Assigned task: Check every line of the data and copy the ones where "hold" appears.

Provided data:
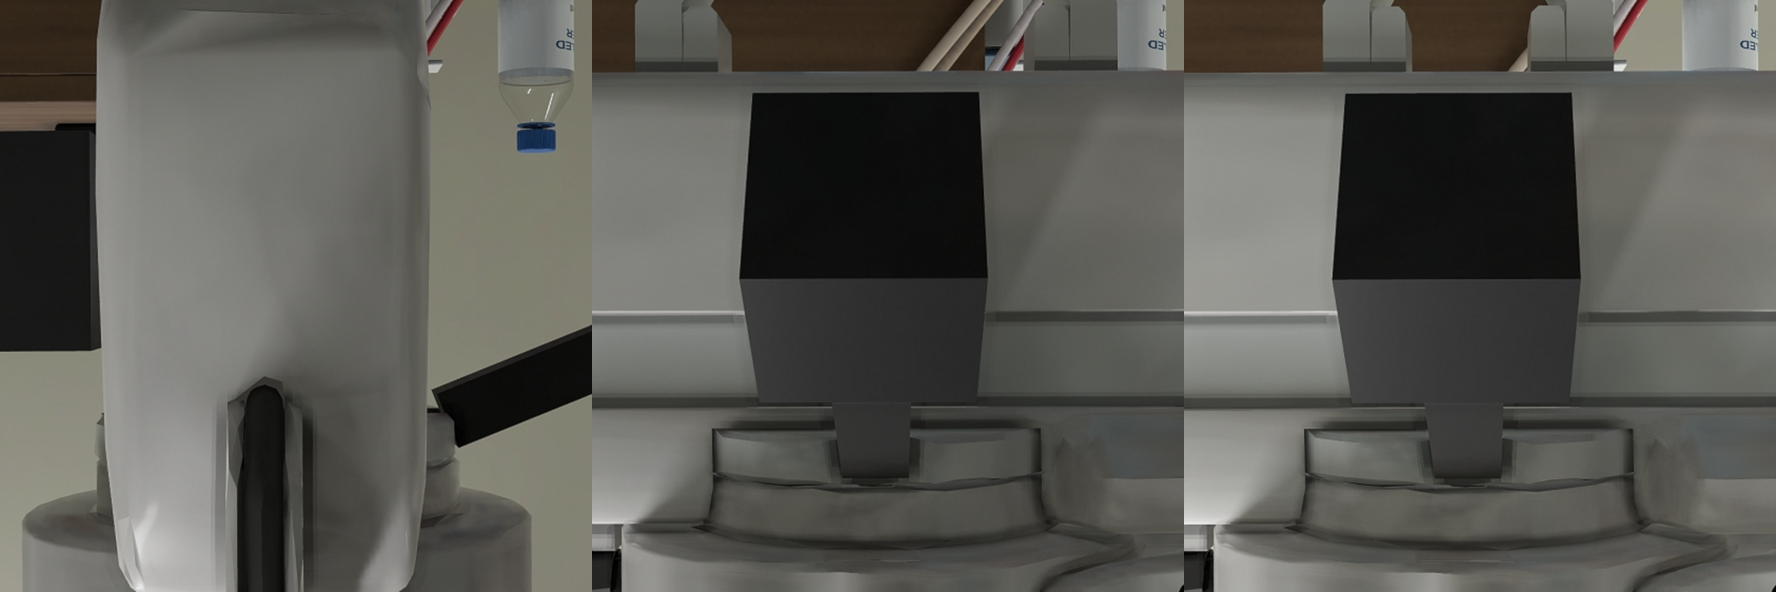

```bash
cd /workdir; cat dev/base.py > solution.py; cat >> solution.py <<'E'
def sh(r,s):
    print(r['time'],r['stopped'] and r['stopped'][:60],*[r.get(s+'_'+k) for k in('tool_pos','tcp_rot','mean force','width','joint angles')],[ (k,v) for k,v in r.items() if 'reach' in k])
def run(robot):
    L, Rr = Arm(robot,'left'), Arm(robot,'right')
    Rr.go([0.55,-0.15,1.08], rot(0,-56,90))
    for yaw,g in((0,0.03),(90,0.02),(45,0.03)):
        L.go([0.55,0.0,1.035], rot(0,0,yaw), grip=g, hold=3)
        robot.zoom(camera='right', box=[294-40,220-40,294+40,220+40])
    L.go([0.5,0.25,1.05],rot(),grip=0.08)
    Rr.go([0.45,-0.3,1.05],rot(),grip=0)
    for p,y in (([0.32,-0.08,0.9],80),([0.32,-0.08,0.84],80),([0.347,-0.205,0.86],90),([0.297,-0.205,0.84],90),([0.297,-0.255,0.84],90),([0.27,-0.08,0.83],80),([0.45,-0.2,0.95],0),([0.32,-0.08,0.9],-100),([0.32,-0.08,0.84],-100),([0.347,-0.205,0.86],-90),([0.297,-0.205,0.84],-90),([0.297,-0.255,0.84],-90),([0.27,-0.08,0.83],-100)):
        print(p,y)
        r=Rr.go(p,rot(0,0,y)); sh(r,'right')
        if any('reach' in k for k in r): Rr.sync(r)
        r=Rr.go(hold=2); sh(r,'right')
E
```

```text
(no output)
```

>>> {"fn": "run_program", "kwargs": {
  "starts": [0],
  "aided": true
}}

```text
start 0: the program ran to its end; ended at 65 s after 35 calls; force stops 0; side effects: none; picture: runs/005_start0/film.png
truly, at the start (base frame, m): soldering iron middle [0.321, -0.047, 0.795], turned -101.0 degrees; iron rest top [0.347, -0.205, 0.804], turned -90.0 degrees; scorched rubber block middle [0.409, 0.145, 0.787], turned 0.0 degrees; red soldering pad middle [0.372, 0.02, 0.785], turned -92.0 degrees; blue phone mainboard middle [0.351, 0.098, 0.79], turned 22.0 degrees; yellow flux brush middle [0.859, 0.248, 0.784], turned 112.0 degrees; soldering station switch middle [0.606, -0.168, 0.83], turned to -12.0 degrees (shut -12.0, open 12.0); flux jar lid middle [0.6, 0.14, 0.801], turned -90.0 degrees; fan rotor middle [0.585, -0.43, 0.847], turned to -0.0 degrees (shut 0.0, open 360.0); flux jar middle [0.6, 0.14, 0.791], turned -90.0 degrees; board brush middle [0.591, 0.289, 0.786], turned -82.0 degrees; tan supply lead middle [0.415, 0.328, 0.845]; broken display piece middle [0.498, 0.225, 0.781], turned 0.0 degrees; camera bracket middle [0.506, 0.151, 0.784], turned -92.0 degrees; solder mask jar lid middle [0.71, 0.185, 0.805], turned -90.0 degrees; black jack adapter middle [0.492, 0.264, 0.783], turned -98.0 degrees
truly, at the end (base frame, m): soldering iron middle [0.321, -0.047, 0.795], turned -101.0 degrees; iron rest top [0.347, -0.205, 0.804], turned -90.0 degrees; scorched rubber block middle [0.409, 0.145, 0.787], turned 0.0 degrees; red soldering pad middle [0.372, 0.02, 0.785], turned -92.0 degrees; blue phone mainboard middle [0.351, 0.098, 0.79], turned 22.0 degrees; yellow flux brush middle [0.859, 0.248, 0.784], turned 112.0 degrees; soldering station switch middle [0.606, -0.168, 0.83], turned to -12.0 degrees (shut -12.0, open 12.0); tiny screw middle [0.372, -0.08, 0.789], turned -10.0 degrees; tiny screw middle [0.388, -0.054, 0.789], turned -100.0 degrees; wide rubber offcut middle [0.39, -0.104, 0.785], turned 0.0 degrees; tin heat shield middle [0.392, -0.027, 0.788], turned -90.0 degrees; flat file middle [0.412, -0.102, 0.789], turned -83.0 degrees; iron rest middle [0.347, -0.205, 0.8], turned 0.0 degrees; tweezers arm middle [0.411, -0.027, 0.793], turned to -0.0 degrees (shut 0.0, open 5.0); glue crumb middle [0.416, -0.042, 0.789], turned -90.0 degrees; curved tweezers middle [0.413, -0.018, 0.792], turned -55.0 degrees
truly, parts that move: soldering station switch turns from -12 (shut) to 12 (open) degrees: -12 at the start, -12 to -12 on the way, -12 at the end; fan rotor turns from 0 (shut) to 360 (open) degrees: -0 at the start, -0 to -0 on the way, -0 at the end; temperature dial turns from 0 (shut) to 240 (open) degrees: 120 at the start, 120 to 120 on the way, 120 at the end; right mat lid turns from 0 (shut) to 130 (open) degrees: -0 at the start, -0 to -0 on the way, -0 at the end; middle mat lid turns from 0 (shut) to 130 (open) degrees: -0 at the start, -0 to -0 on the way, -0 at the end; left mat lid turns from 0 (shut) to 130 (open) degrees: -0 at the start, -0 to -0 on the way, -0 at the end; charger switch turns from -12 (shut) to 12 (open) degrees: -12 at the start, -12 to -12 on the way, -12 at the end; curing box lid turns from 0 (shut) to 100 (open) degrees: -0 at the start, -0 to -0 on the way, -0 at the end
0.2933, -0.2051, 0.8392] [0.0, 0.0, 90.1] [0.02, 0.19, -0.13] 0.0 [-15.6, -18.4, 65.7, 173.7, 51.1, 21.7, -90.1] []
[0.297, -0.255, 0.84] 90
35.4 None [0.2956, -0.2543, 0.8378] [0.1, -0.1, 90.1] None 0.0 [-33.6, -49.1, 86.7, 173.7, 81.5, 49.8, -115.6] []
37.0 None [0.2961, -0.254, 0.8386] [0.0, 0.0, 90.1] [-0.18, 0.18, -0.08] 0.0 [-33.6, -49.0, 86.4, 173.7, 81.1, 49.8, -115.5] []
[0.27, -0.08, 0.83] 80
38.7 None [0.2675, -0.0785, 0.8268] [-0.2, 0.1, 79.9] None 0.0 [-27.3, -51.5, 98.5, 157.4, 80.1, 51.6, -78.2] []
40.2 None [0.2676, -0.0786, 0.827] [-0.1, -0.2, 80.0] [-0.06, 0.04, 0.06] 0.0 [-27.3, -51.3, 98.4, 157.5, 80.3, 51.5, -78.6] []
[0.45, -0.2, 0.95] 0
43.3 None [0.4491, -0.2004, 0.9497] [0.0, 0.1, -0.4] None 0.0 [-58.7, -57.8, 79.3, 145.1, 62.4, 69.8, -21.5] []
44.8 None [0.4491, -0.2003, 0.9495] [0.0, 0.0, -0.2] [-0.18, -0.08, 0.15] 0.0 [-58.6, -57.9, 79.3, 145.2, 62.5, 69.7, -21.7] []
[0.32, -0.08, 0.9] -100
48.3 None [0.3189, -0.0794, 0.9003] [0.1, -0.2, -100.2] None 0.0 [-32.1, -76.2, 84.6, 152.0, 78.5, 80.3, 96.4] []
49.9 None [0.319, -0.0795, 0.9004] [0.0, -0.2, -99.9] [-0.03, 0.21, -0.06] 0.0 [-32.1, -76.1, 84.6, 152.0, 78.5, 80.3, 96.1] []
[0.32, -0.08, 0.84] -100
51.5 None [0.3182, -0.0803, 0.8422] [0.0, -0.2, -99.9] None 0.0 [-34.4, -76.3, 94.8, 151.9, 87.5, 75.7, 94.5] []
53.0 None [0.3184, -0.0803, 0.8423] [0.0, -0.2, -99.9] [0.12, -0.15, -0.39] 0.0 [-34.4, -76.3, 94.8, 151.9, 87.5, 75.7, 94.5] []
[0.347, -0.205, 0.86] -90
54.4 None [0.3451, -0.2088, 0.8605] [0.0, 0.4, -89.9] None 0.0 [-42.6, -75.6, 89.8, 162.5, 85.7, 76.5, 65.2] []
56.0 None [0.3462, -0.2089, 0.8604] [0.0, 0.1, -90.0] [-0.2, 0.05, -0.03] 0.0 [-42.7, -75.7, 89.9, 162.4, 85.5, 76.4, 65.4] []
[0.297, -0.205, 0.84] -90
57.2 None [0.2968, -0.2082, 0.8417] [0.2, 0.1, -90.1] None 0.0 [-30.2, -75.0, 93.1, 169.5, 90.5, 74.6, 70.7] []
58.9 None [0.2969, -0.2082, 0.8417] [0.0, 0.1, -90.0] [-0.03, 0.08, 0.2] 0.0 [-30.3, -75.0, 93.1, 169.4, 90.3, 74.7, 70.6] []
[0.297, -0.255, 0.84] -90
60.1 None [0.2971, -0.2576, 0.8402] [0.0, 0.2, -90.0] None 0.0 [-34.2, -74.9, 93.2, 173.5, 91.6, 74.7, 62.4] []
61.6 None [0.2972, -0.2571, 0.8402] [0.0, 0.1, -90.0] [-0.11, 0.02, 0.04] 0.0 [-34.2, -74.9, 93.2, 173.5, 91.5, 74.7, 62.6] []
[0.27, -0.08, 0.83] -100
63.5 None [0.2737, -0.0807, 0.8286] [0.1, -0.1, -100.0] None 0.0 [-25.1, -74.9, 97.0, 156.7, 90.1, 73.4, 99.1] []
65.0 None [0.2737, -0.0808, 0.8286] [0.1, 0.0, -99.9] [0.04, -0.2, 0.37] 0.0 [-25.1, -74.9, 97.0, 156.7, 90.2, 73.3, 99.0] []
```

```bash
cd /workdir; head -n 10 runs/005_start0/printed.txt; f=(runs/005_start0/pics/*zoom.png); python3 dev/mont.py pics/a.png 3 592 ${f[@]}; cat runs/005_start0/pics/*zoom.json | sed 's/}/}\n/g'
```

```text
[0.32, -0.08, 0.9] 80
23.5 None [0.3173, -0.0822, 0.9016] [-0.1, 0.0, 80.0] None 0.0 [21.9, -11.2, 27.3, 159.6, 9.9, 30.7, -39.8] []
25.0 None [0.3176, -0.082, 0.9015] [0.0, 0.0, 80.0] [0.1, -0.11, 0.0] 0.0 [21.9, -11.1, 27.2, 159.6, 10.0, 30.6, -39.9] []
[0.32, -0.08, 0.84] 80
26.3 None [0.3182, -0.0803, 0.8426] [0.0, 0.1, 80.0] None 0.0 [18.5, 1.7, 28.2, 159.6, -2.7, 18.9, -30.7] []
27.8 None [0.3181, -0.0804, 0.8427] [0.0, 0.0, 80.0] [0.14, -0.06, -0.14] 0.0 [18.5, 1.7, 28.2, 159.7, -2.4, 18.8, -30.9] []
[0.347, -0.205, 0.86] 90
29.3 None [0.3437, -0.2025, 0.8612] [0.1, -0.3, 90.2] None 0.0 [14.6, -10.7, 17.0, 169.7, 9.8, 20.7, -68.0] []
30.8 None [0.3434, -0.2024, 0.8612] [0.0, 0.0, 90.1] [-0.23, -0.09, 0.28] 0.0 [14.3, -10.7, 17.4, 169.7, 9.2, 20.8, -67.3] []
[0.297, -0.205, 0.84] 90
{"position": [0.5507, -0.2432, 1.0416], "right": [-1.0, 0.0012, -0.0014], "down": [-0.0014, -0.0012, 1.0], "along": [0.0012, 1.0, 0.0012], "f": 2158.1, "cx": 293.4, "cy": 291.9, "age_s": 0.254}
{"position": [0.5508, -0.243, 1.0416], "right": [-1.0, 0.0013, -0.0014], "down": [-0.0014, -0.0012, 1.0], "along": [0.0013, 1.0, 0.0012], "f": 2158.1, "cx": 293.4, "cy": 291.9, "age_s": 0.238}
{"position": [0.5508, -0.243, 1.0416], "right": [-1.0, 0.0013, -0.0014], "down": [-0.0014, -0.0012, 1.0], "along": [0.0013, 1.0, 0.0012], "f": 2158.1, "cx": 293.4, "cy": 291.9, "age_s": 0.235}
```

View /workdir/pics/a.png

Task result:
        L.go([0.55,0.0,1.035], rot(0,0,yaw), grip=g, hold=3)
        r=Rr.go(hold=2); sh(r,'right')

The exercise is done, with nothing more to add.